Design and construction
- Architects: Skidmore, Owings & Merrill; Benham, Richards & Armstrong

= Huntington Plaza =

Office building in Columbus, Ohio

Huntington Plaza, formerly the Huntington Trust Building, is an office building in Downtown Columbus, Ohio. It is owned by Huntington Bancshares, and is part of the Huntington Center complex, which also contains the Huntington Center skyscraper, the Huntington National Bank Building, and DoubleTree Hotel Guest Suites Columbus.

The building was built by Skidmore, Owings & Merrill, the same firm that designed the Huntington Center, the PNC Bank Building, and Chase Tower in downtown Columbus. Benham, Richards & Armstrong, a firm from Columbus, contributed to the design.
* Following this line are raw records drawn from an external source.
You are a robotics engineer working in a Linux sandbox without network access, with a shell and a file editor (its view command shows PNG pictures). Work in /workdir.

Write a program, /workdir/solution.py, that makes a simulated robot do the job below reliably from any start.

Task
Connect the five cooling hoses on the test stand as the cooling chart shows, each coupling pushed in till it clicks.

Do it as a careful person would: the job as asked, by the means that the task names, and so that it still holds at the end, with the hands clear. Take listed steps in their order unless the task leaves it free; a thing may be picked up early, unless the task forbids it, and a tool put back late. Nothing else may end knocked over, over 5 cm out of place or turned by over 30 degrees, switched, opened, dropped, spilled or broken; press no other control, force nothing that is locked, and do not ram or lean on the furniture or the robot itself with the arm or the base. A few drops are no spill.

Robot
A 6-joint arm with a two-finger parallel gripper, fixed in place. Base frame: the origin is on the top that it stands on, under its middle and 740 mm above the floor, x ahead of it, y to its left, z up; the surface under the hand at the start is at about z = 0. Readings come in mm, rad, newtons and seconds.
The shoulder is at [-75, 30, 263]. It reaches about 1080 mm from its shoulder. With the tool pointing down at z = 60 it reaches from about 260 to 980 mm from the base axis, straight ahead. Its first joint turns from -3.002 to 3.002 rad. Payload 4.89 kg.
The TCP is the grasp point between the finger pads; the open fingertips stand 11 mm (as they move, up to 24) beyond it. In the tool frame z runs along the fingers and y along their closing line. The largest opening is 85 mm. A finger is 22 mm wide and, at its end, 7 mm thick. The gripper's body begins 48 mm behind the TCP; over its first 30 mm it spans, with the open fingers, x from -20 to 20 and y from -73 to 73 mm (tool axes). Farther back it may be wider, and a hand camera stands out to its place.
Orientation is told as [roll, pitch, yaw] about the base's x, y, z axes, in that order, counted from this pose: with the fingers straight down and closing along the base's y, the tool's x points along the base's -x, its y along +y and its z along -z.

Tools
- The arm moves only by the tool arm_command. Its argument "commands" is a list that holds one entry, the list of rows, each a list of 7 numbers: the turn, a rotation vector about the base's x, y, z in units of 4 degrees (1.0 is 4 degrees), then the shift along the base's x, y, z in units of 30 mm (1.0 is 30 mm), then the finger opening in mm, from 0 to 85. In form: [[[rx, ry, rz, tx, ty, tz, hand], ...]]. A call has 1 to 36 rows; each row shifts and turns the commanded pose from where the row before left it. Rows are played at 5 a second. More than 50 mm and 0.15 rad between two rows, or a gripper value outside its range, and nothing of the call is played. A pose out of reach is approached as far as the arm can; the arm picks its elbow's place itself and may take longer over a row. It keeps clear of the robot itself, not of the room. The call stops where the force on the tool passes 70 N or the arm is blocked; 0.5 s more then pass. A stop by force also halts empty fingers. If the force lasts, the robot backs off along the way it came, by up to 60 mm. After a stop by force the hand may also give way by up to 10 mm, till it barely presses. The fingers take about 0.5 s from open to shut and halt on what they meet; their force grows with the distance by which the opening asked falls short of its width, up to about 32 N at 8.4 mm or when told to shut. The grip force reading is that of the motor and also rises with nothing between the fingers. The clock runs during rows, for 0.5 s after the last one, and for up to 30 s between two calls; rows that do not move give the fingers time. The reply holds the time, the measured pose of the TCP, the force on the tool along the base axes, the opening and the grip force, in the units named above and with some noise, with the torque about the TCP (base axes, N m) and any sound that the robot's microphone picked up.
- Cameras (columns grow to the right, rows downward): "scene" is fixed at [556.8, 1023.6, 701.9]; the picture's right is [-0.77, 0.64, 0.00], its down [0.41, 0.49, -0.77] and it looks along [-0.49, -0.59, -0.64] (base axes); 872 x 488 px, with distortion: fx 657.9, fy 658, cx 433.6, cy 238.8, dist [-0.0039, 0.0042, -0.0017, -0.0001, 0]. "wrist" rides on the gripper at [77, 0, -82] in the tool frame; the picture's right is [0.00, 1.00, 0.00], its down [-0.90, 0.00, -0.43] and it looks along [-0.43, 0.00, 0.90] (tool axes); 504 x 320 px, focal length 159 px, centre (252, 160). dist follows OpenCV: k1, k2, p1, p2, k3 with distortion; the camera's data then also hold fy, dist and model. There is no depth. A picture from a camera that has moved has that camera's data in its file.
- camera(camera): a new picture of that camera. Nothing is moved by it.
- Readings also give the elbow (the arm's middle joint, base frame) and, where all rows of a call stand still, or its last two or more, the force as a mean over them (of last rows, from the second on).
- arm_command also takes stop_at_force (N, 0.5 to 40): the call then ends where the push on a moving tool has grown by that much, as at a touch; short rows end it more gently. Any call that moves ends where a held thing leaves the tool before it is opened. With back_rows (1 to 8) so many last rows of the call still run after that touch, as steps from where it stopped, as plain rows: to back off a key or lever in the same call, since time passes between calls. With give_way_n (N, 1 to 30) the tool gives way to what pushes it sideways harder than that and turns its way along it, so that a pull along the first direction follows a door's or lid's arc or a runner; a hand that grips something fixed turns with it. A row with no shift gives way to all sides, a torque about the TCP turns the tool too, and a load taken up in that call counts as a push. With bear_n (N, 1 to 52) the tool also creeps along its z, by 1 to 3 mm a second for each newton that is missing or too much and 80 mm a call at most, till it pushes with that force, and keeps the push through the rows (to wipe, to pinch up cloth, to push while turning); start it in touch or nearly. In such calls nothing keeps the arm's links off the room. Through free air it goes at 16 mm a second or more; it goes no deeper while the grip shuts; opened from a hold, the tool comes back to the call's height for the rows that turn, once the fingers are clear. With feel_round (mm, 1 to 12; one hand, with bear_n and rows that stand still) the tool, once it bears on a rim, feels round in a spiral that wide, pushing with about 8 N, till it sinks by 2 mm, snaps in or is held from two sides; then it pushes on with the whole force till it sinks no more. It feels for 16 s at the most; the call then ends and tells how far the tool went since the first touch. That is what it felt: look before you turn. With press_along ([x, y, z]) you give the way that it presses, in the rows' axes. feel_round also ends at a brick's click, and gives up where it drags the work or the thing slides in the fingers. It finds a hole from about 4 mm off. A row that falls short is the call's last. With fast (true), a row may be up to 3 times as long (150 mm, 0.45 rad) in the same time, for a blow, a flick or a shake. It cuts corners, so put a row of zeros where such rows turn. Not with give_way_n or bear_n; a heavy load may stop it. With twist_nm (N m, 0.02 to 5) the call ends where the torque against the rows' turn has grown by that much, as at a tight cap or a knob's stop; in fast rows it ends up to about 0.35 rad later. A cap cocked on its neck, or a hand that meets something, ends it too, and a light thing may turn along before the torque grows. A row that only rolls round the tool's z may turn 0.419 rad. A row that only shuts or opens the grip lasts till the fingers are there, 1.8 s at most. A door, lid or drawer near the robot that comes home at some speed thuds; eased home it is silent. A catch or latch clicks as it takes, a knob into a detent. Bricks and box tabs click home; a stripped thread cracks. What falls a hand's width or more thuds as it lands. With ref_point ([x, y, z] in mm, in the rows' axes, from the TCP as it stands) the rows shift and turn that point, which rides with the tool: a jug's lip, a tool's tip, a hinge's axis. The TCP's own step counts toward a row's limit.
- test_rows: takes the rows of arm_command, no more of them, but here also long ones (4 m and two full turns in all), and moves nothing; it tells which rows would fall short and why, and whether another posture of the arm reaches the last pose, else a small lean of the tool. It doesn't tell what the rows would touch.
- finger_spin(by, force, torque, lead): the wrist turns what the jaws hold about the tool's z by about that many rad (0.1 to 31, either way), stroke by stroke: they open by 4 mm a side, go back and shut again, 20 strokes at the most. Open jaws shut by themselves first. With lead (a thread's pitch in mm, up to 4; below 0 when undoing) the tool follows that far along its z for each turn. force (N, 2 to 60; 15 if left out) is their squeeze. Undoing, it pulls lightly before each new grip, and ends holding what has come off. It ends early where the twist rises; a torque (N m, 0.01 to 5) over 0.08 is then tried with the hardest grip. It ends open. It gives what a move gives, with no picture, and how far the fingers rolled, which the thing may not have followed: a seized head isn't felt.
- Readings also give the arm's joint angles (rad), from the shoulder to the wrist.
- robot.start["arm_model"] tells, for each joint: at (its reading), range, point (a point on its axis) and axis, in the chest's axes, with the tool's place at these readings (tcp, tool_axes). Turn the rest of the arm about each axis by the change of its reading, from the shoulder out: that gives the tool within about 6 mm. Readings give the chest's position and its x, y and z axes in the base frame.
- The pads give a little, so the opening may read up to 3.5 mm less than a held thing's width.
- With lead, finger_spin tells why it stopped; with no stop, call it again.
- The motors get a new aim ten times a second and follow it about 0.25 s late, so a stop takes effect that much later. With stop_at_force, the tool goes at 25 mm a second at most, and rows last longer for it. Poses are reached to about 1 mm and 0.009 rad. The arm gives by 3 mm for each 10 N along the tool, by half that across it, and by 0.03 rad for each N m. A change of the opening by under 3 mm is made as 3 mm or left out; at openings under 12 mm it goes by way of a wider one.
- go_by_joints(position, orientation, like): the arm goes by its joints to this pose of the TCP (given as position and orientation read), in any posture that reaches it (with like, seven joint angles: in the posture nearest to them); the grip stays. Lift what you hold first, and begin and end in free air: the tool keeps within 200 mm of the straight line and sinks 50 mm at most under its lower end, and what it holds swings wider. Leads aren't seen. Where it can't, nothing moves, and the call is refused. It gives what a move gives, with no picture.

The building, one of the earliest contemporary buildings around Capitol Square, was built for Huntington's mortgage subsidiary and other tenants. The building was built on a plaza that levels out the site, which slopes down towards the Scioto River. The plaza is at street level on the east side and about one story above street level on the west side. The east side of the building has a small, shaded park. The building has a glassy lobby recessed behind structural columns. The bulk of the building appears to hover above the lobby, cantilevered out from it. Its facades utilize concrete grids around large windows.

The building replaced the James Building, which was built in 1921. The James Building was known for the James Theatre, which was renamed Loew's Broad Theater in 1927. The cinema was Columbus's first elaborate movie theater. It closed and was razed in 1961 to make way for the new office building.

The building has held the offices of Ohio politicians Mike DeWine, George Voinovich, and Jo Ann Davidson. The building also housed the field office of politician Rob Portman. A protest aimed toward Portman took place in the building's lobby in 2017, in which 16 people were arrested. A protest in the building in 2002 caused 10 arrests; the protesters were unable to meet with Mike DeWine over U.S. foreign policy in Colombia.

In 1985, the building was renovated and renamed as Huntington Plaza Building, due to the bank's trust department no longer being housed in the building. The renovations included sandblasting the exterior and creating park space around the building. Before then, the space beside the building was used for drive-through banking services.